今、こんな答えを美優ちゃんに伝える必要はなかった。

……いや、違う。美優ちゃんは真剣だった。

 こんな俺に、真剣だった)



 悟がもう限界だ、という沈黙の間、そのギリギリまで待っていた時、



「やっぱり、さと寸さんは美少女さんが大好きなんですねっ。私もなりたいな。美少女に」



 長い沈黙からは想像できなかったその答えが、悟の限界だった心を繋ぎ止める。



「い、いや……美優ちゃんは美少女だよ! 俺が保証する! ってかどの立場だよって感じかも知れないけだ……あ、あの……俺って……あ、いや、美優ちゃん、美優ちゃんはかなりの美少女レベルだと思うな! うん、マジで!」



 悟はどもりながらも、美優との会話を繋げる。



「ありがとうございます。私は……わたしの思う美少女になりたいですっ。さと寸さんにそう言っていただけるのが一番嬉しいですけどっ。
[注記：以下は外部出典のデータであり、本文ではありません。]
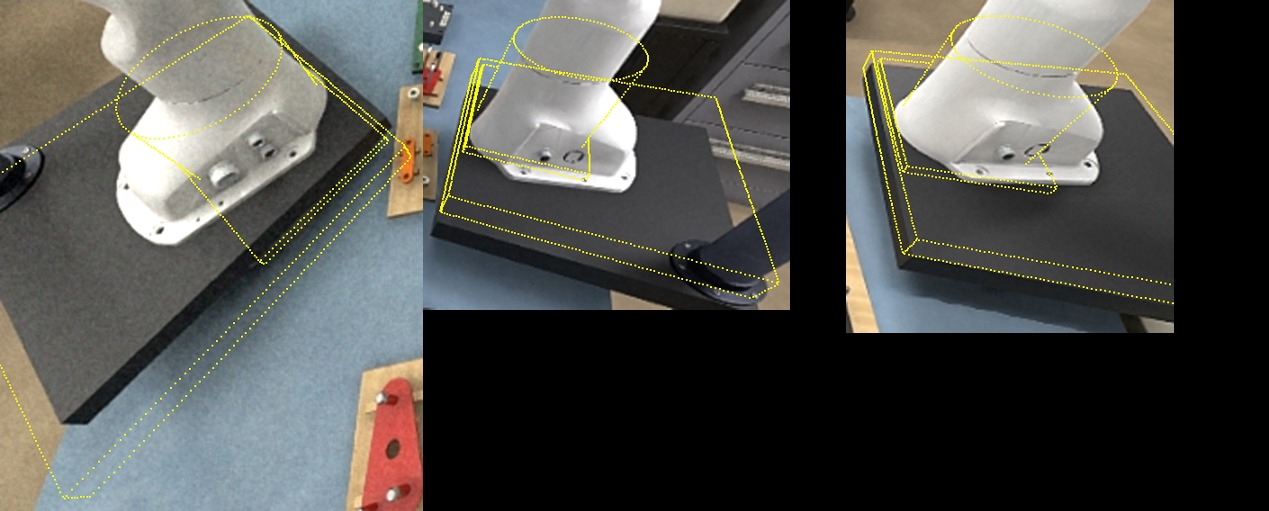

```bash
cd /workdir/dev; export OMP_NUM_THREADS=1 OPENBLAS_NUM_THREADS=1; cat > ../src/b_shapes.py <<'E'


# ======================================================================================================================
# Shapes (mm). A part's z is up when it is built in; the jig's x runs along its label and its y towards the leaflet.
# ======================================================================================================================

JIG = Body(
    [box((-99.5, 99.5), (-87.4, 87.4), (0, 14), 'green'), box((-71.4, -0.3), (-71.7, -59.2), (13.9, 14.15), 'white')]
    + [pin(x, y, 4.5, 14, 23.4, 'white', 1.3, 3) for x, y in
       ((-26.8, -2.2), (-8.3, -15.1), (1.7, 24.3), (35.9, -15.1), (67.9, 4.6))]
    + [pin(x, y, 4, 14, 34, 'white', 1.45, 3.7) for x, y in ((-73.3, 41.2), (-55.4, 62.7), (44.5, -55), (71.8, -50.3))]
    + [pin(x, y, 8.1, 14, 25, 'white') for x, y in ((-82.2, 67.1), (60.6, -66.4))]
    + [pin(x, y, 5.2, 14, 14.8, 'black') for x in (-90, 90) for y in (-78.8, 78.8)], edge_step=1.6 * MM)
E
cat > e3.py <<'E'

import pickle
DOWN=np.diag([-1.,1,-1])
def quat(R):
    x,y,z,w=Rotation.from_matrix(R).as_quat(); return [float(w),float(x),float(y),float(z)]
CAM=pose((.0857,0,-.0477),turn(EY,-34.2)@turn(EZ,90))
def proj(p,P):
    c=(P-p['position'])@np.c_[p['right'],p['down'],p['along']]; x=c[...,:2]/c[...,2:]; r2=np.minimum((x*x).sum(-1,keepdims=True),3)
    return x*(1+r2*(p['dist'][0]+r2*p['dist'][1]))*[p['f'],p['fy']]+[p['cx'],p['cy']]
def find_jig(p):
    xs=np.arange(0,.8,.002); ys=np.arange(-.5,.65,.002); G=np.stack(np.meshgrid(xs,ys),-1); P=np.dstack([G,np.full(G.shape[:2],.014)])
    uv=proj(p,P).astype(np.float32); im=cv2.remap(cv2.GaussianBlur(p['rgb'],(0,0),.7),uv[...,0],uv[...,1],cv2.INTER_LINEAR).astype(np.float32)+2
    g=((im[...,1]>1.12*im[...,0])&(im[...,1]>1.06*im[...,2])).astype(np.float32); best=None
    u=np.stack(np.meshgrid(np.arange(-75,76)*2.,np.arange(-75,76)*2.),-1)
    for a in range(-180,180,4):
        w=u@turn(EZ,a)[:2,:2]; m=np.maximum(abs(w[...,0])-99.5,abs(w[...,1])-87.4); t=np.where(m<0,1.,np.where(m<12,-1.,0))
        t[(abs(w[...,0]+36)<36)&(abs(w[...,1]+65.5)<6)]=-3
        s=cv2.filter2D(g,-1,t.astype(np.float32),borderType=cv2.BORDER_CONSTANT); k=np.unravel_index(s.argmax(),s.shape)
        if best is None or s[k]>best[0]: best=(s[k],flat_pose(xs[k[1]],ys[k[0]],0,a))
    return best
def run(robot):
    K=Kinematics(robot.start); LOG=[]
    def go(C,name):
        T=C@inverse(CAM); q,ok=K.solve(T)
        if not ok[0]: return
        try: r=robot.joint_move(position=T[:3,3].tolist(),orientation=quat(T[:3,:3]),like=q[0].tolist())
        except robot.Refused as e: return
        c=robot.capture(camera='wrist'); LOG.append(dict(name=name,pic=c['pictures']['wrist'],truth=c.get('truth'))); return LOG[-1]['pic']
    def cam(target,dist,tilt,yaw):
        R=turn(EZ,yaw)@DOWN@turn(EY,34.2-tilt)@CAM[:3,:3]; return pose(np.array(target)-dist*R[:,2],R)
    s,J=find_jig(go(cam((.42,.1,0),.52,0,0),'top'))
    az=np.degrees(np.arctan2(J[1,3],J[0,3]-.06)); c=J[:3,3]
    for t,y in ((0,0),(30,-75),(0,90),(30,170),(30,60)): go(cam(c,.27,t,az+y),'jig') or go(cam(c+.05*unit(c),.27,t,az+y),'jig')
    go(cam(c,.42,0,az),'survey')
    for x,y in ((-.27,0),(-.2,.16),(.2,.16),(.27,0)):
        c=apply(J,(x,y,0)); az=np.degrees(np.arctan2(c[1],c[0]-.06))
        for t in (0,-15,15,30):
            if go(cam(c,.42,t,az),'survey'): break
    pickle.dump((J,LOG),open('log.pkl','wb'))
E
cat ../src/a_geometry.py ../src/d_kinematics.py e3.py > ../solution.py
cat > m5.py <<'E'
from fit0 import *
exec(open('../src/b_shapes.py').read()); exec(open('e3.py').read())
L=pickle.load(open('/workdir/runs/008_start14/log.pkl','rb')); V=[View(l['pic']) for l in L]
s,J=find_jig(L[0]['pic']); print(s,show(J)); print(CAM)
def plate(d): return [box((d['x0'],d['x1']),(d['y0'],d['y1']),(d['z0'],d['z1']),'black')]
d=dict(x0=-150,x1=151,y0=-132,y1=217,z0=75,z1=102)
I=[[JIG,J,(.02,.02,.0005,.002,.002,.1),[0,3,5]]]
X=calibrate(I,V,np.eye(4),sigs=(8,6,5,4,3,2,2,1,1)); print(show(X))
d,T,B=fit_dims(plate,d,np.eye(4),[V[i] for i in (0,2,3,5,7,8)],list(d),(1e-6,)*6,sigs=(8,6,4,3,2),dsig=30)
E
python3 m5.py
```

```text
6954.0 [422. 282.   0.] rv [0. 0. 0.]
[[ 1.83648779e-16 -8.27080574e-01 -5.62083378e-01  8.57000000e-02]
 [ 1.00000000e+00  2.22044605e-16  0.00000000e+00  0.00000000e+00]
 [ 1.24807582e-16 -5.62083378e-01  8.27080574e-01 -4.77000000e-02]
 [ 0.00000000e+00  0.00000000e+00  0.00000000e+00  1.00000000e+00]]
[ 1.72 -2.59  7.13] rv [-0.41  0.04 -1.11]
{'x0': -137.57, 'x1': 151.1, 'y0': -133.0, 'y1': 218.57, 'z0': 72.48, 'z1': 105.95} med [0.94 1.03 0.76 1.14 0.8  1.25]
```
 じゃあとにかく、もっともっと綺麗になれる様に頑張らなくちゃ、ですね」


「美優ちゃんはもう、ラスボスレベルだとおもけど……」


「何か……その言い方、やです……。でももし私がラスボスレベルだとしても、ラスボスの後ろにはたいてい裏ボスがいるもんですよっ。……私、なれますかね……裏ボスレベルまで……」



「う、うんうん! なれるよ! 変な例えしちゃったけど……と、とにかく美優ちゃんは、俺にとっては最高に可愛い妹系無理目美少女だよ!」


「あ〜っ。チャカしましたねっ。妹はいやですっ!」


「ごめんごめん。まあ、実際可愛い妹系なら、右に出るものはいないよ。俺が保証する。うん」


「はぁ……妹系のラスボスですか……まさか、さと寸さんにそんな風に思われてただなんて……。私、負けませんからっ。こうなったら絶対ぜったい、さと寸さんがびっくりする位の裏ボスレベルの美少女になりますからっ。……だから、あ、あの……その、待ってて……ください……っていうか、待ってなくても、行き……ます……ので……」



「……うん。わかった」




 その時はどうなるかわからない。

 未来の事もわからない。



 しかし悟はそう返事をした。



 美優にもそれはわかっていた。

 未来はどうなっているか、誰にも知るよしはないと。




「今日は……会ってくれて、一緒にいてくれてありがとうございました。また会って……ほしいです。会えない時はさと寸さんの動画を見て、応援してます……から。……だからっ。これからも……よろしくお願いしますっ……」


「こちらこそ、よろしくお願いします。……あと、こちらこそ、今日はありがとう。……また、店にも来てね」


「は、はいっ。ぜひっ」


「一緒に……駅まで行く?」


「い、いえ……私はもう少しここにいます……」


「わかった……。じゃあ、またね、美優ちゃん」


「はいっ。また……ですっ。さようなら」


「うん。……じゃあね」




 名残惜しい気持ちのまま、2人は今日のデートを締めくくった。



 こんな時は、何をどれだけ言い合っても、いくら長い時間を一緒に過ごしても名残惜しいものだ。

 きっと。

 それがいい。それでいい。






 帰りの電車に乗り込んだ悟は、なるべく人の少なそうな場所を選び、座る。



 目を閉じて、先程の出来事を思い出す。



 好きなものが一緒で、俺の事を多分好きな、小さな美少女。

 ずっと一緒にいれば、すごく幸せなのかもしれない。


 往生際の悪い俺は情けなくも美優ちゃんとの将来の可能性について想いを巡らせてしまう。



 だけど ー



 悟はふいに目を開け、その途端、あまりの夕陽の眩しさに目がくらんだ。



 ……やっぱり現実はうまくいかない。

 決められた選択肢なんてない。俺はそれをわかってるはずだ。美少女ゲームをやればやるほど、現実にはそんな自分にとって都合の良い選択肢があるわけがないと。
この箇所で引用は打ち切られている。